The documentation distinguishes between two primary server types: hosted servers accessed over HTTP URLs, and local stdio servers that Claude Code launches as subprocesses on the user's machine. The hosted category includes services like Sentry, Linear, and Notion, which typically require OAuth browser-based authentication flows. The local category, exemplified by the Playwright MCP server, gives Claude Code access to system-level resources such as the filesystem, local databases, or a controllable browser instance. This distinction is architecturally significant — local servers expand Claude Code's reach into the developer's own environment, while hosted servers integrate it into broader organizational toolchains.

The documentation's treatment of `.mcp.json` as "configuration-as-code" reflects a broader pattern in developer tooling toward reproducible, version-controlled environments. By committing the project-scope configuration file to a repository, teams can standardize which MCP tools are available across contributors without requiring manual setup on each machine.
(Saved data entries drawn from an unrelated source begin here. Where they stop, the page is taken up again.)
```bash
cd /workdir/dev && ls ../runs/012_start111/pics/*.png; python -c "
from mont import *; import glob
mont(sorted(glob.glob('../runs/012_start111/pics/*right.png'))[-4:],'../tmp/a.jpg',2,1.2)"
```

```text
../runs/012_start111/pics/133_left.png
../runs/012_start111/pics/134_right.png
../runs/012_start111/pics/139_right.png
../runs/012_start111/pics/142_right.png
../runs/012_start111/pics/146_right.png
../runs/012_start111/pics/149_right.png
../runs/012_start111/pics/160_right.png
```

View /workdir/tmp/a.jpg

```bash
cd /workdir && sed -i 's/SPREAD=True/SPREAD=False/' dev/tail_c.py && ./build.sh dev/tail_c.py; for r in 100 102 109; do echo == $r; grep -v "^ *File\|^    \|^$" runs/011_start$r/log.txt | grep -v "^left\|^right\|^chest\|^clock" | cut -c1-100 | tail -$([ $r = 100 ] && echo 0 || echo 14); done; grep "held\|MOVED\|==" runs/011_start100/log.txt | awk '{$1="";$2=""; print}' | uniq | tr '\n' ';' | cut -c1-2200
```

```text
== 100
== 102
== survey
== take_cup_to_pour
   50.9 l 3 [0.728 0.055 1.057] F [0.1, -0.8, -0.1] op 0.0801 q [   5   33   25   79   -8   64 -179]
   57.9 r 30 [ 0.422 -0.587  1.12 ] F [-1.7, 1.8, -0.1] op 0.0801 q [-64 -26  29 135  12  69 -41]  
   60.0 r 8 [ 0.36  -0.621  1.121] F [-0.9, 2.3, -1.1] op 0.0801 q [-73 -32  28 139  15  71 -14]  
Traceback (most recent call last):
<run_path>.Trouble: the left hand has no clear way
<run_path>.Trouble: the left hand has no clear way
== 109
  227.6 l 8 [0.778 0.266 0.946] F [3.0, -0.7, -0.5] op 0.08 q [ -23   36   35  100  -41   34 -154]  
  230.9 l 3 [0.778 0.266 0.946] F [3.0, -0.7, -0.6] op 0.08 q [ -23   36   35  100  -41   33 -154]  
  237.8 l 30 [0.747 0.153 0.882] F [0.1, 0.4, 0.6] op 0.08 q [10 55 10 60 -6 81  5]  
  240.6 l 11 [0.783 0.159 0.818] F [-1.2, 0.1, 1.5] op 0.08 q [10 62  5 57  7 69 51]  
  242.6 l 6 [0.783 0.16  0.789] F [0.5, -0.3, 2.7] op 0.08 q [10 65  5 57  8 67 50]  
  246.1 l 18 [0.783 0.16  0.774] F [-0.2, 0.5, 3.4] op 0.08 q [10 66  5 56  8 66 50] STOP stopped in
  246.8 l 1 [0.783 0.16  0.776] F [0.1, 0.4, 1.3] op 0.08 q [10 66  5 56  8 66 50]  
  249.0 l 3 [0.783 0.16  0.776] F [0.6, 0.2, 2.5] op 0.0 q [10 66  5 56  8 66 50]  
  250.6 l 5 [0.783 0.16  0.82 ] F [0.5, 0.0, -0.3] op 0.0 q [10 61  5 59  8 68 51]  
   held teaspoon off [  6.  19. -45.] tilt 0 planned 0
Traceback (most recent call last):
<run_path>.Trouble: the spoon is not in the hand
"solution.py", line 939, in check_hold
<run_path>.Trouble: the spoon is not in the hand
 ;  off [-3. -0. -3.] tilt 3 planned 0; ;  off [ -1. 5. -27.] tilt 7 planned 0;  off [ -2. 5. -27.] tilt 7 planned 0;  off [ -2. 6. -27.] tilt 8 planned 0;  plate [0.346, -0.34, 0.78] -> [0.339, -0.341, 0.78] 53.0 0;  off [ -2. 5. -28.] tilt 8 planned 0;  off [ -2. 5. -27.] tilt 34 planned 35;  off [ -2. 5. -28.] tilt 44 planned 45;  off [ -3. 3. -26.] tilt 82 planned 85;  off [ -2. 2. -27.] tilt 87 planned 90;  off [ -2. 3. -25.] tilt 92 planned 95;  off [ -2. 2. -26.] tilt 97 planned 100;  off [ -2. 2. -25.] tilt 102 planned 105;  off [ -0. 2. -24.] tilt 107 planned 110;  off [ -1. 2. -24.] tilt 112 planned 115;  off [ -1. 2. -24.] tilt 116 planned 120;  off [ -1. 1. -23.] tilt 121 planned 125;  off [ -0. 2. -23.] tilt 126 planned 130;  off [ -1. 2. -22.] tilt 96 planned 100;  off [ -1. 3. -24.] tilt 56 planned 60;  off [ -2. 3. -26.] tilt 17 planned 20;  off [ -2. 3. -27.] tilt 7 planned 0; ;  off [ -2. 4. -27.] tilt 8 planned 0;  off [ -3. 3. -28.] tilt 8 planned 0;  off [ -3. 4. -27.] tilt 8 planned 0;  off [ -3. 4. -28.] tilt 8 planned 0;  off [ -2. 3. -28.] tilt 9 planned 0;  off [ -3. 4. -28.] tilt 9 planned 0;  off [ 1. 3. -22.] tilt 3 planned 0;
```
This approach mirrors conventions established by tools like Docker Compose or `.devcontainer` configurations, positioning MCP server management as a first-class concern in software project infrastructure rather than an ad-hoc per-developer customization.

The release and documentation of MCP connectivity in Claude Code arrives amid a wider industry movement to standardize how AI agents interact with external tools and services. Anthropic's development of MCP as an open protocol — and its publication of a public directory of compatible servers — signals an attempt to build a durable ecosystem around Claude's agentic capabilities rather than relying on proprietary integrations. As AI coding assistants evolve from autocomplete tools toward autonomous development agents capable of managing entire workflows, the ability to compose and configure external tool access in a principled, team-friendly way becomes a foundational requirement, and Claude Code's MCP documentation represents a concrete step in that direction.